Aber keine Sorge; bist du nämlich so wie ich, kein besonders geübter Racing-Gamer, kannst du auch hier den Schwierigkeitsgrad in Bezug auf deine Gegner anpassen. So kannst du sichergehen, dass selbst dann kein Frust aufkommt, wenn du von fünf Nemesis-Fahrer verfolgt wirst.

Allerdings muss ich zugeben, dass ich beim Anspielen den Unterschied zwischen leichtem und angestiegenem Schwierigkeitsgrad nicht wirklich bemerkt habe, sowohl in Bezug auf die Nemesis-Fahrer als auch in Bezug auf das Gameplay allgemein. Mag sein, dass sich der Unterschied erst bei größeren Schwierigkeitsänderungen bemerkbar macht, es kann allerdings auch daran liegen, dass die KI bislang noch nicht ganz ausgereift ist.

Außerdem fand ich es schade, dass ich durch auf der Fahrbahn liegende Autoteile einfach durchfahren konnte – da würde etwas mehr Simulation sicherlich nicht schaden. Ich hoffe, dass die Entwickler sich in Bezug auf die KI noch ein wenig Zeit nehmen, damit diese noch authentischer und unberechenbarer wirkt und so ein Gefühl von tatsächlicher Rivalität aufkommt.

Solltest du dich fragen, wie es mit der Personalisierung von Fahrzeugen in GRID aussieht, dann lies gerne hier weiter: Es gibt die Möglichkeit, Fahrzeuge zu personalisieren, doch diese Änderungen sind, soweit ich es beobachten konnte, ausschließlich kosmetisch. Mit jedem erfolgreich abgeschlossenen Rennen steigst du in deinem Level auf und erhältst Geld, womit du Skins freischalten oder kaufen kannst. Darüber hinaus gibt es sogenannte Banner und Panels, also Hintergründe für dein Profil und deinen Gamertag, die du mit steigendem Level – ähnlich wie in Destiny – freischalten und anpassen kannst. Die sogenannten Accolades sind eine Art „Achievements innerhalb von Achievements“. Diese erhältst du nach erfolgreichem Abschluss einer Aufgabe und kannst sie in Form von Stickern auf dein Profil „kleben“, das für jeden Online-Spieler sichtbar ist.

Apropos Need for Speed – erkennst du immer den Unterschied?

 

Immerhin kann ich abschließend sagen, dass mir GRID gezeigt hat, dass meine Angst vor Rennsimulationen total unbegründet war.
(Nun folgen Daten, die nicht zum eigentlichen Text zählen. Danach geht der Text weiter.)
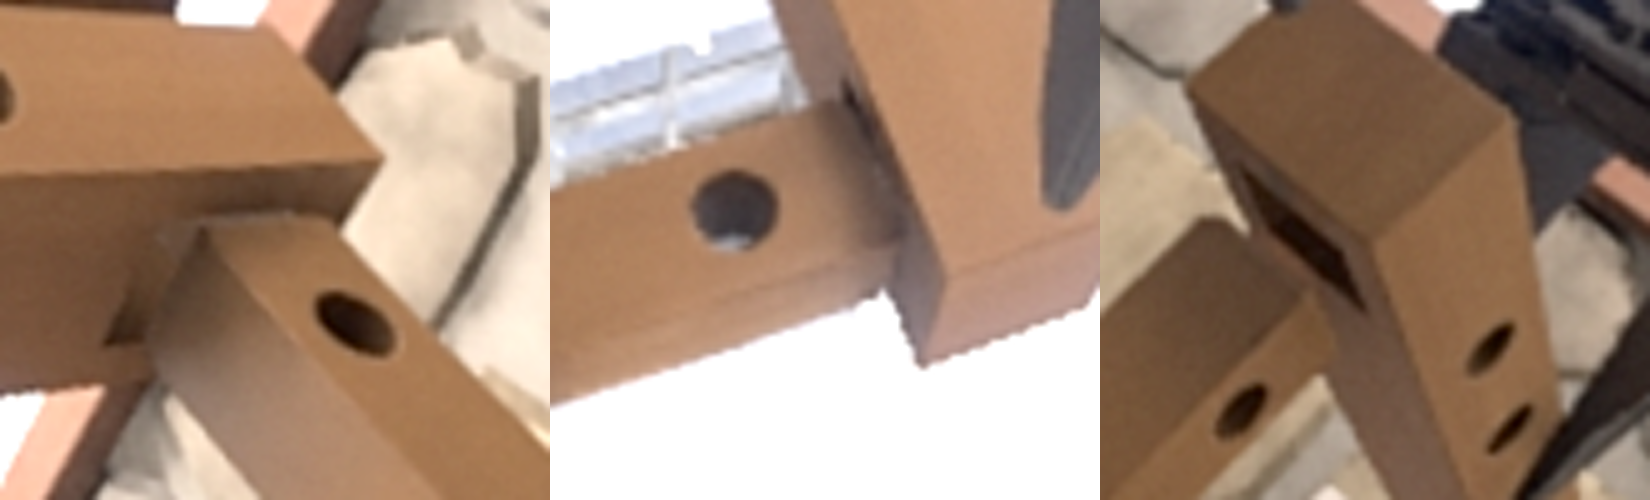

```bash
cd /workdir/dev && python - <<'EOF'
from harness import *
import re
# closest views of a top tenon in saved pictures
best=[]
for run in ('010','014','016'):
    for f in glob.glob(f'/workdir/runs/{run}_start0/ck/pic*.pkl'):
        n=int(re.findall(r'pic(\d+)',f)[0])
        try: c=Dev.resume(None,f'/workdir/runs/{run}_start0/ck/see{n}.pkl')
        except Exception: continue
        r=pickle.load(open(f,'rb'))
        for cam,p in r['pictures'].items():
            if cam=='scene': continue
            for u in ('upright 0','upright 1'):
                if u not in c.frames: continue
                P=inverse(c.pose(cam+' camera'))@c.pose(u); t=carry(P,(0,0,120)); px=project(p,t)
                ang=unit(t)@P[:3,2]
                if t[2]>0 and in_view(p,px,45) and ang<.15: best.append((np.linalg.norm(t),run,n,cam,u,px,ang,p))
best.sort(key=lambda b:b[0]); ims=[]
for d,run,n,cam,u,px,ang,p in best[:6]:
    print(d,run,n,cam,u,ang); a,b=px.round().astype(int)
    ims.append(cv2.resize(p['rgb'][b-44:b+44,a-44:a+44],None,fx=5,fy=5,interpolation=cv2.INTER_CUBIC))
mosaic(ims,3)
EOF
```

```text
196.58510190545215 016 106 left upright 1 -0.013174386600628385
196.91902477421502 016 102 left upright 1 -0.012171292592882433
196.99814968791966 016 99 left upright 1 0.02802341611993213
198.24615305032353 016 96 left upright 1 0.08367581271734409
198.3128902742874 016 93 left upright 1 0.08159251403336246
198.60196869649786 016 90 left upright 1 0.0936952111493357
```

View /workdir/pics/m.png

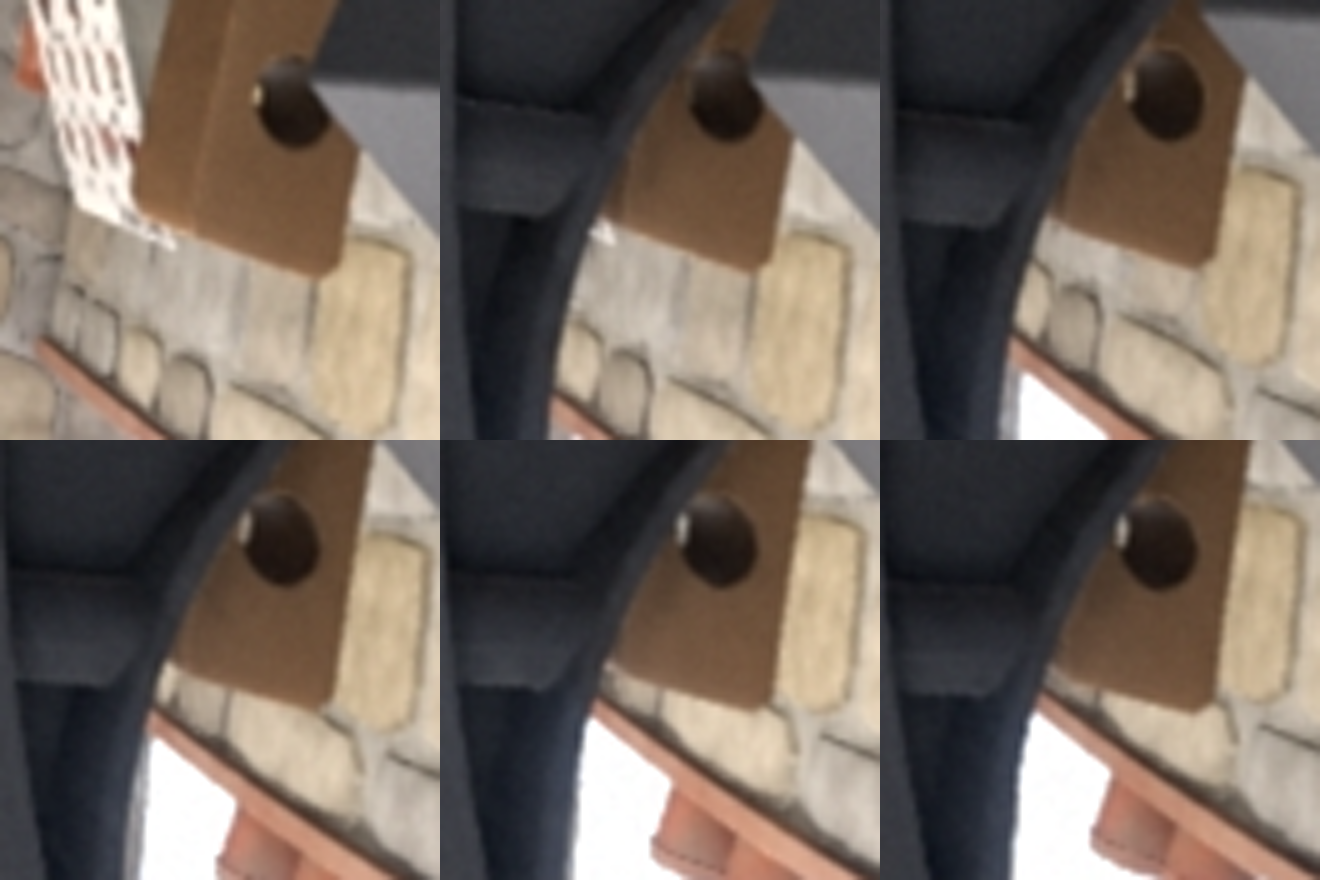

Der dynamische Schwierigkeitsgrad des Spiels ermöglicht es mir, mich langsam an das Genre heranzutasten, indem ich zunächst „arcadig“ beginne und nach und nach den Grad der Simulation hochschrauben kann.

Auch wenn ich bei dem Event kein einziges Mal als Sieger aus einem Rennen hervorging, hat mir das Spielen sehr viel Spaß gemacht – und genau das ist auch laut Smith auch das Ziel von GRID. In diesem Sinne: Mission accomplished. GRID erscheint voraussichtlich am 13. September 2019 für PS4, Xbox One und den PC.